Вот он движется под осыпью
в климате новых букв,
отдавая поэмы грустным ветрам,
грубо волшебно как медь —
он язык на волнах между мачт,
он всадник чужих слов.
Предел неба
Он видит во сне, как бросает глаза
в глубину приходящего города,
видит, как танцует посреди бездны,
видит, как забывает дни, что пожирают всё,
дни, что всё создают;
видит, как он возрождается, как разрушается
словно море – что торопит тайны,
зачинает новое небо на пределе неба.
Видение
Я вижу между подлыми книгами
под куполом желтым,
как летит ветхий город,
вижу стены из шелка
и казненную звезду,
что плывет в зеленой бутыли,
я вижу статую из слез,
из горшков и кувшинов,
и как падают ниц
перед правителем.
Как нужно упасть
Я живу между чумой и преисподней,
у меня есть язык, есть немые миры,
я живу в яблоневом саду и на небе,
в первом счастье, в отчаянье,
в ладонях у Евы —
хозяином про́клятых деревьев,
хозяином их плодов;
я живу между искрами и облаками,
внутри растущего камня, в книге,
что знает тайны и как нужно упасть.
Диалог
– Где же ты был?
Что за свет плачет под твоими ресницами?
Где ты был?
Покажи, что ты написал? —
Я не ответил ей. Я не знал ни слова
и сейчас я порвал все бумаги,
я не смог найти звезду под тучами чернил.

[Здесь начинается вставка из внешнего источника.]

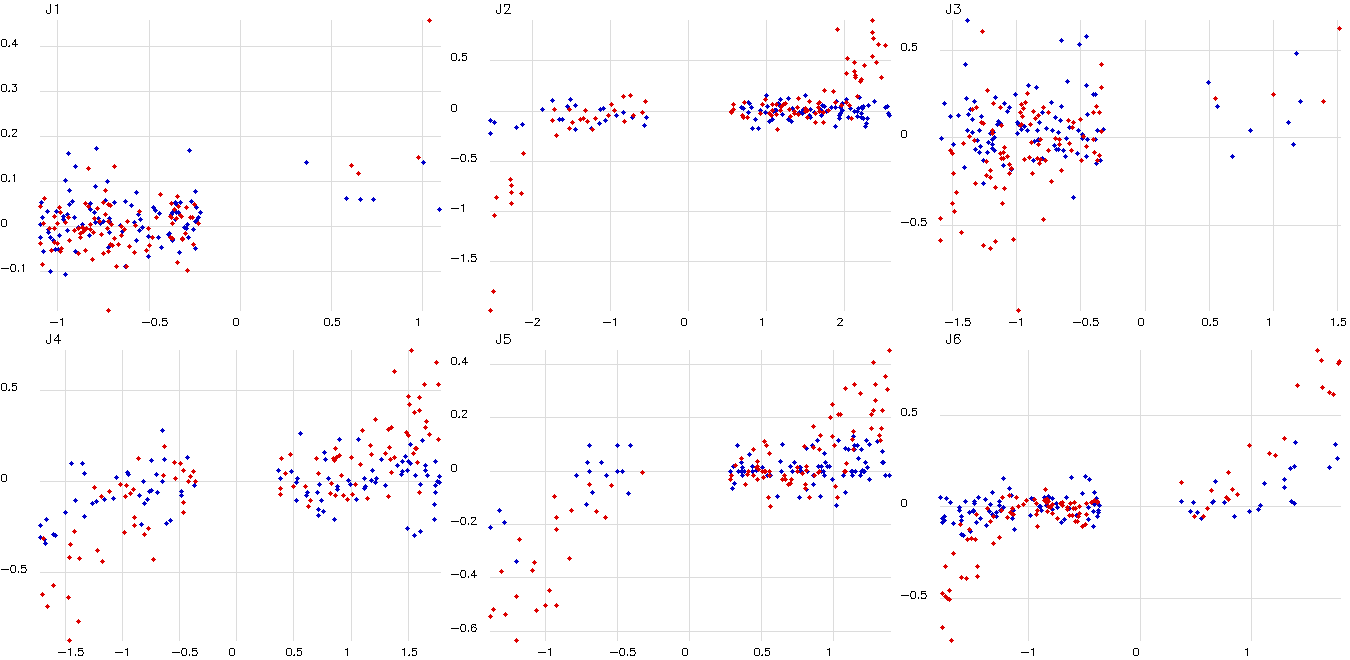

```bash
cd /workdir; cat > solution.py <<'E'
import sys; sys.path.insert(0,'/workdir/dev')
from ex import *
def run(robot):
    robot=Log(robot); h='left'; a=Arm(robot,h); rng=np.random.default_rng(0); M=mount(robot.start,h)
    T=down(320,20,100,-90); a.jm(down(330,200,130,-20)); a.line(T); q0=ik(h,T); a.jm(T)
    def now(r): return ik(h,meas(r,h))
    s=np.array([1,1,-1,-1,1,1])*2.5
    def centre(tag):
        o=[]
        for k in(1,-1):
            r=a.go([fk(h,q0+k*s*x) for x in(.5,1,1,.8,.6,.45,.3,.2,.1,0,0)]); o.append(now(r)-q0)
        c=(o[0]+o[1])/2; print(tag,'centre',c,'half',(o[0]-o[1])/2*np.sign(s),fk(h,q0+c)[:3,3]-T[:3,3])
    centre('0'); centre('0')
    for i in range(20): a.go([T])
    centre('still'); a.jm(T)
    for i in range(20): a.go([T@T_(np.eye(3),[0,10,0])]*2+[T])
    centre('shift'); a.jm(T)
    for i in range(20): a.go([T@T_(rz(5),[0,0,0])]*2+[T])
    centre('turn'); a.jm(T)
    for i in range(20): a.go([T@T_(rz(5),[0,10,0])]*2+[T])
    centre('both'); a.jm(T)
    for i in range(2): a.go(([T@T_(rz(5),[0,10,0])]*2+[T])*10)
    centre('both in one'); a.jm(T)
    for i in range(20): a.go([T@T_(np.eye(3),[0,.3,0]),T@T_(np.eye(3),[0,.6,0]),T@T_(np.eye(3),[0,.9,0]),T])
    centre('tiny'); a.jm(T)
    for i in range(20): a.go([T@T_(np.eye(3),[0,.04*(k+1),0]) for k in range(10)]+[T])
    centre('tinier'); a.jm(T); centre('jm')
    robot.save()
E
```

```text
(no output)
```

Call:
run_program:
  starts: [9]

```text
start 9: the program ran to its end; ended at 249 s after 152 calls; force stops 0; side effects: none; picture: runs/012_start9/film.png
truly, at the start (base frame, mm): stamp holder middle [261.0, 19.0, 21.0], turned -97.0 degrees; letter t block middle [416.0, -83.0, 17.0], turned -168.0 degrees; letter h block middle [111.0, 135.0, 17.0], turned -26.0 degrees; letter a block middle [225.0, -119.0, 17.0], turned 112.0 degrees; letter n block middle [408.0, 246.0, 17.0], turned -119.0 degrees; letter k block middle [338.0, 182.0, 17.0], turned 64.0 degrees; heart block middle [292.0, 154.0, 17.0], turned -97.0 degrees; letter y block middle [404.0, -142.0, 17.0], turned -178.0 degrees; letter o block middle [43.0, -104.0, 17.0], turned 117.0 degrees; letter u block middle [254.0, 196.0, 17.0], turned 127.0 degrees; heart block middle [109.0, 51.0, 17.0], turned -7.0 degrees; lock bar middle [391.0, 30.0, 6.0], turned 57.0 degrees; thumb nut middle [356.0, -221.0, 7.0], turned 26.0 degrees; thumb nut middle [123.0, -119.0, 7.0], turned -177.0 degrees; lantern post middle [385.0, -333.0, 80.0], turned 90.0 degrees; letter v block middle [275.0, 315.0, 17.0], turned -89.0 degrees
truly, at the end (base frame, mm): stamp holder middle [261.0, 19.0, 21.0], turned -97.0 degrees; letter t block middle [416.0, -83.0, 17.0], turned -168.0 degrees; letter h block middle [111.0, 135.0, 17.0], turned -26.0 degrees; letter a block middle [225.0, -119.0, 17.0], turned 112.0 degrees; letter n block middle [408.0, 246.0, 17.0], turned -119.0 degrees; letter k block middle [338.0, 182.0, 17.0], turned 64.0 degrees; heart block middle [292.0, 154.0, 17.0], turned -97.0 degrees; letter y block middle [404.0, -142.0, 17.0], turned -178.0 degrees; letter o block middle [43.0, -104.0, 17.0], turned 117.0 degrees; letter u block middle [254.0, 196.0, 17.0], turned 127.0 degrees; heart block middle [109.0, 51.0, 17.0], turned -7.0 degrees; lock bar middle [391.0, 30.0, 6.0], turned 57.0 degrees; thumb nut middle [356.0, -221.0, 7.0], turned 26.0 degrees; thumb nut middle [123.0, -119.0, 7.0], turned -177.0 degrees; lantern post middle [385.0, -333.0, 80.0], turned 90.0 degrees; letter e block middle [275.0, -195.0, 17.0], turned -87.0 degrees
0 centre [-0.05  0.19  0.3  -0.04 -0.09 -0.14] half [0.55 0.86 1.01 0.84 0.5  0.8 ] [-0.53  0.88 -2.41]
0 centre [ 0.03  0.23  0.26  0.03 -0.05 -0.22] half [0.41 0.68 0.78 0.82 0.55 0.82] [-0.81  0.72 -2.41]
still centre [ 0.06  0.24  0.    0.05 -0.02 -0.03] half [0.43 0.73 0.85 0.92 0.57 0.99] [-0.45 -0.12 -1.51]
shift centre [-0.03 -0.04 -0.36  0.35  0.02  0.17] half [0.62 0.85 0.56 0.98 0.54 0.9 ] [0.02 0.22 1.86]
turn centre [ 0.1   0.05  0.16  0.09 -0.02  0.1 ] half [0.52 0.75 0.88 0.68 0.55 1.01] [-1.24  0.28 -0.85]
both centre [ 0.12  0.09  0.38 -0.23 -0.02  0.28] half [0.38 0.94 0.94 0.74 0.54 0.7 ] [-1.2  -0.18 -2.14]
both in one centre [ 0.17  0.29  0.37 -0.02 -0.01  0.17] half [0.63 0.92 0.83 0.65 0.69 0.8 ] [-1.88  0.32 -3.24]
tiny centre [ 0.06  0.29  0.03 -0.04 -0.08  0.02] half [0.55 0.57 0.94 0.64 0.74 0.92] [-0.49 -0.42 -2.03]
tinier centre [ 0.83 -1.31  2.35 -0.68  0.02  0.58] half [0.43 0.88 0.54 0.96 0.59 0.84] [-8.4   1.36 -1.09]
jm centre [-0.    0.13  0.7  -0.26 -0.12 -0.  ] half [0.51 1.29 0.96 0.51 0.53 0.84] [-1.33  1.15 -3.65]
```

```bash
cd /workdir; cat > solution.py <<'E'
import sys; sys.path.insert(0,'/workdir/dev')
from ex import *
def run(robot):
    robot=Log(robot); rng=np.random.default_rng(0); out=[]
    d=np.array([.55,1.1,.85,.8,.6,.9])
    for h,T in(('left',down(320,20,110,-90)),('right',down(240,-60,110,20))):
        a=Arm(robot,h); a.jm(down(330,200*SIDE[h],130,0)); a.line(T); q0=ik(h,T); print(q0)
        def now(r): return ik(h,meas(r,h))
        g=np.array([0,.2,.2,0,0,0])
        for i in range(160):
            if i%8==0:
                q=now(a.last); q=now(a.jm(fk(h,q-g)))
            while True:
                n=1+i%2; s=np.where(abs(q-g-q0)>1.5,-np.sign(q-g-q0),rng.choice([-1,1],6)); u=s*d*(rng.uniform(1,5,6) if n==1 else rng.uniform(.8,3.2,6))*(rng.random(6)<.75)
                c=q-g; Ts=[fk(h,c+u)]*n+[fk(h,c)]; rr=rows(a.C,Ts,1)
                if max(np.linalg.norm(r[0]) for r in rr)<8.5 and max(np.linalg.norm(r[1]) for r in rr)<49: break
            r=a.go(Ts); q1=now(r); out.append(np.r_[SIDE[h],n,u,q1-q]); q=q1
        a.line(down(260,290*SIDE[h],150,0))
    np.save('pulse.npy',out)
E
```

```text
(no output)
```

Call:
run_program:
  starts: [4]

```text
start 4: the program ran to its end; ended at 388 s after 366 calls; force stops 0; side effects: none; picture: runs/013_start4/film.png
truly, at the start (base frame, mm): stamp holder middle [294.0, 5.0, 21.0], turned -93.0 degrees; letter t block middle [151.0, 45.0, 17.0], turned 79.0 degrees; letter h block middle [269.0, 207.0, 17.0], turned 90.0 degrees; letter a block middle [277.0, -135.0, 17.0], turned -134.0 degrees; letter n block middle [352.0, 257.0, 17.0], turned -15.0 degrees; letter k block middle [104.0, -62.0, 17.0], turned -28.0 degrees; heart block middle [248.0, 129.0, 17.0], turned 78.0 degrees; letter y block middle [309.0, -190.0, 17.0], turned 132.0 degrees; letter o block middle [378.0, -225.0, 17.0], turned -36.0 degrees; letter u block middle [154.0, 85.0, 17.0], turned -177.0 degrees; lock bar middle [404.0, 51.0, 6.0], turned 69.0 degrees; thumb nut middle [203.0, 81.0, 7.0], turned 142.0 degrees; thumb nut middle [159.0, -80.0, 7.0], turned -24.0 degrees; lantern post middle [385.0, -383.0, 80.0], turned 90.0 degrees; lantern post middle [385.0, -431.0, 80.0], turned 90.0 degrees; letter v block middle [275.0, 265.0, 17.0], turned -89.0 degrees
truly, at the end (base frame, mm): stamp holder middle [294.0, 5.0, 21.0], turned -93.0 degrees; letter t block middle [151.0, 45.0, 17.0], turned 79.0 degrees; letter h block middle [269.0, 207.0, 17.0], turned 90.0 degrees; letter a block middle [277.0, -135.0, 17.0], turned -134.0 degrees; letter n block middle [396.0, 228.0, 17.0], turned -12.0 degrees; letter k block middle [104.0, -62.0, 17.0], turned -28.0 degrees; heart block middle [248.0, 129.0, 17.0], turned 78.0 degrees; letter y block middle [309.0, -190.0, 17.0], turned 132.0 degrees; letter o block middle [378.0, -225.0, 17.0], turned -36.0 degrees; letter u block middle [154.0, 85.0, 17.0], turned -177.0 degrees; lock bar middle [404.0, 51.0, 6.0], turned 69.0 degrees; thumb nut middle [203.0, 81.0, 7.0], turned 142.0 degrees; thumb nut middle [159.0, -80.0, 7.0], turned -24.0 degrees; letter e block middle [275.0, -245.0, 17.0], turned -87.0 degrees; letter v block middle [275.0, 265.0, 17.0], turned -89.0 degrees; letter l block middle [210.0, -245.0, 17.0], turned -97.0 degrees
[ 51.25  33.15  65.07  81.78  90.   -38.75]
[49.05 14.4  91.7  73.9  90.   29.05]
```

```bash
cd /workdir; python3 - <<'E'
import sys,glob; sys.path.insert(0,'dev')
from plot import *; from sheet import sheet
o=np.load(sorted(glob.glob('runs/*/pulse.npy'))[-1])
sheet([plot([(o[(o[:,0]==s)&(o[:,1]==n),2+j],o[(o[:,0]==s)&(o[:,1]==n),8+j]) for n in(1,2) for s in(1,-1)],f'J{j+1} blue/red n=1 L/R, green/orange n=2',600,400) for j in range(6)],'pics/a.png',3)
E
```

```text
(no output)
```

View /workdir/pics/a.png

– Что за свет плачет под твоими ресницами?
Где же ты был? —
Я не ответил ей. Ночь была бедуинским
шатром, а свечи – племенем,
а я изможденным солнцем,
под которым земля продолжает свой рост
и блуждает праведник в долгом пути.
Псалом
Я играю со своей страной;
Я вижу, как ее грядущее проступает за страусиными ресницами. Я соблазняю ее историю, ее повседневность, обрушиваюсь на них как скала или гром. На изнанке полдня я запускаю ее историю.
Я чужой вам, я на другой стороне. Я собой заселяю страну – и во сне, и наяву, я раскрываю бутон, и живу в нем.
Нужно, чтобы нечто рождалось, и я молниям открываю пещеры под собственной кожей, я строю гнезда. Нужно, чтобы я громом прошел сквозь соломенно-грустные губы, между камнем и осенью, между плотью и порами, между одним бедром и другим.